小学生に入学して、環境に慣れてきましたか?
この時期、保育園や幼稚園と違った小学校の環境に、そろそろ慣れてきた頃かと思います。
しかし、実は、読み書きがついていけずに、お子さん本人も、親御さんも焦りが出て、イライラしていることも少なくありません。
読み書きでつまづくことは、恥ずかしいことではありません。
私は顎顔面矯正治療を15年間行ってきた、16年目の歯科医師です。
お子さんの食べる、寝る、呼吸する、遊ぶをサポートしてきました。
今日は、私のようなお子さんの発達をみる特殊な歯医者さんが、みている視点を一部お話しします。
子育ての心の負担が、少しでも軽くなることを願っています。
読み書きができない時にみるべき視点
読み書きの遅れがあると、どうしても「読むこと」「書くこと」に注目して、読む練習、書く練習をする!そうなっていませんか?
それは余計に、読み書きが嫌いになるきっかけに、なっているかもしれません。
とっても勿体ないです。
実は、読む、書くというのは、体の土台が育っていないと、とっても難しい行為なんです。
体の土台とは、例えば・・・
・座って姿勢を維持できる
・黒板や本に書かれている文字を目で追う
・鉛筆をもって、指先や手首を緻密に使う
など、お子さんがこれらをできるようにならないと、読み書きはスムーズにいきません。
そこで、読み書きが苦手なお子さんをもつ親御さんには、まず発達のピラミッドを知り、意識して子育てしてほしいです。
発達のピラミッドとは
この図は、発達のピラミッドを分かりやすく図解しています。

これをみると、たくさんの土台の上に、読み書き(⑤)ができるようになることが、理解できると思います。
発達とは、①→②→③→④→⑤読み書きの順に、積みあがって発達するという考え方です。
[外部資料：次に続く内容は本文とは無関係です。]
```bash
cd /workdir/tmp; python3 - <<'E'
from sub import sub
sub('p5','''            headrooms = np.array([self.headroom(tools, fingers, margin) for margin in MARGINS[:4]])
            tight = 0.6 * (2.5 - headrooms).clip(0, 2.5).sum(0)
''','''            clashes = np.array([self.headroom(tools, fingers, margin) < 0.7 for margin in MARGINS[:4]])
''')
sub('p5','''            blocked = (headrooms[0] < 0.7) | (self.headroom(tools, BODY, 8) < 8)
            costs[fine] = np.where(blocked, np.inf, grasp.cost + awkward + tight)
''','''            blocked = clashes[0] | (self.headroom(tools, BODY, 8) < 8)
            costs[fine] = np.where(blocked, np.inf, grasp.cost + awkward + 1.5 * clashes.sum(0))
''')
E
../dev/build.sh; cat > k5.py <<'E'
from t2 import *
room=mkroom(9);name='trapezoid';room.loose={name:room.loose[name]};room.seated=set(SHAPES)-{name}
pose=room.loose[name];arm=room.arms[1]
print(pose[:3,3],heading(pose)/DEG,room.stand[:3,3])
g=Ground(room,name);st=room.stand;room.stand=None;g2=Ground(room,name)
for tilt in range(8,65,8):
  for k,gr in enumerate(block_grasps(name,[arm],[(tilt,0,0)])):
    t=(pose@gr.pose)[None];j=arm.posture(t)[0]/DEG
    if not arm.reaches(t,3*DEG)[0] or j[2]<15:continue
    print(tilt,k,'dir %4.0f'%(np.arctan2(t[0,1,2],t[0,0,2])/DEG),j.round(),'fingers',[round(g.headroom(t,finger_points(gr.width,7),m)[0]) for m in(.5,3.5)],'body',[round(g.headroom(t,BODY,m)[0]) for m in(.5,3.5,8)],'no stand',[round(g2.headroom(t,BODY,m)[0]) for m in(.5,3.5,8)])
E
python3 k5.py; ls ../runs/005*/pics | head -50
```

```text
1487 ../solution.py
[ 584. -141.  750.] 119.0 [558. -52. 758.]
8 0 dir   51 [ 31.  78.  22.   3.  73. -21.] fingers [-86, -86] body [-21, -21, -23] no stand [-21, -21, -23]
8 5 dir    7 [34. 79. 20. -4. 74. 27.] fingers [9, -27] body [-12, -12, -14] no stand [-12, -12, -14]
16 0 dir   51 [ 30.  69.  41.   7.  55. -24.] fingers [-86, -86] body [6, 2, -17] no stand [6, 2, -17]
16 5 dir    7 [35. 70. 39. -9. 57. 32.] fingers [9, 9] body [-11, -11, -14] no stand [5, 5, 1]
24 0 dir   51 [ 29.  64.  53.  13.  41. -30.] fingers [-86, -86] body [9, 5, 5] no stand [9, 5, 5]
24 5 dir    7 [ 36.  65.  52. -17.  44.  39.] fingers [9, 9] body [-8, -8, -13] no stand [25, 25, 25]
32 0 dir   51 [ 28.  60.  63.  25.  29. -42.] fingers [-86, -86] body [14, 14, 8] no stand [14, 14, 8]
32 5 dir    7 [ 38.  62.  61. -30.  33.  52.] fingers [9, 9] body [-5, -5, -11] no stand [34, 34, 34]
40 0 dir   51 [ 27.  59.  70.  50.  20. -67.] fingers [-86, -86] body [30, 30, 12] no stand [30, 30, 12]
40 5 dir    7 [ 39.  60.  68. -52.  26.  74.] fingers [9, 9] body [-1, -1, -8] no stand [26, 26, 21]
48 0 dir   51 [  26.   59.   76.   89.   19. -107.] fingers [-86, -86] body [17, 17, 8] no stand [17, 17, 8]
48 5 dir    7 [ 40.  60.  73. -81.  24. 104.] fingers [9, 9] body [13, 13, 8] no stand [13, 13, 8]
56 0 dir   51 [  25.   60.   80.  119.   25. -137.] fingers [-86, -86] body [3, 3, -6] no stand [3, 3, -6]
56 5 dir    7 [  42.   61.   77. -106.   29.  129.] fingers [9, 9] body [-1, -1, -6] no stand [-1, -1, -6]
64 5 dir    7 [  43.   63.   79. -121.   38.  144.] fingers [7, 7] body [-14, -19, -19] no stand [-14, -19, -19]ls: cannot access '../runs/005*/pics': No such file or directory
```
飛び級すると土台が安定せず崩れるので、順番に育てていく視点を大事にしてください。
発達のピラミッドから、どこにアプローチするかが見えてくる
では実際に、読み書きが苦手なお子さんは、どこにつまづいているかを、みてあげましょう。
姿勢は維持できるけれども、④指先の器用さに欠ける場合は、④へのアプローチを考えます。
首が安定せずに眼球運動が苦手な場合は、ネックピローを首に巻いて首を安定させた上で、文字を読む練習をするもの効果的です。
発達のピラミッドをヒントに、どこから土台を積みかさね直そうか、考えてみてください。
悩んだときは、歯科医院をはじめとして、発達のサポートをしている場所が沢山あります。
小児科医さん、言語聴覚士さん、理学療法士さんにおつなぎすることも可能ですから、是非ご相談くださいね。
なぜ歯科で発達をサポートするのか
小さなお子さんが歯科医院に来られるのですが、椅子に座って寝ころぶことが、初めは難しいケースが多いですよね。
でも、次第に寝ころぶことができるようになります。
これは、発達ピラミッドの①固有感覚、前庭覚の発達がなければ難しいことだと、気づいたのがきっかけで、私が興味を持ちました。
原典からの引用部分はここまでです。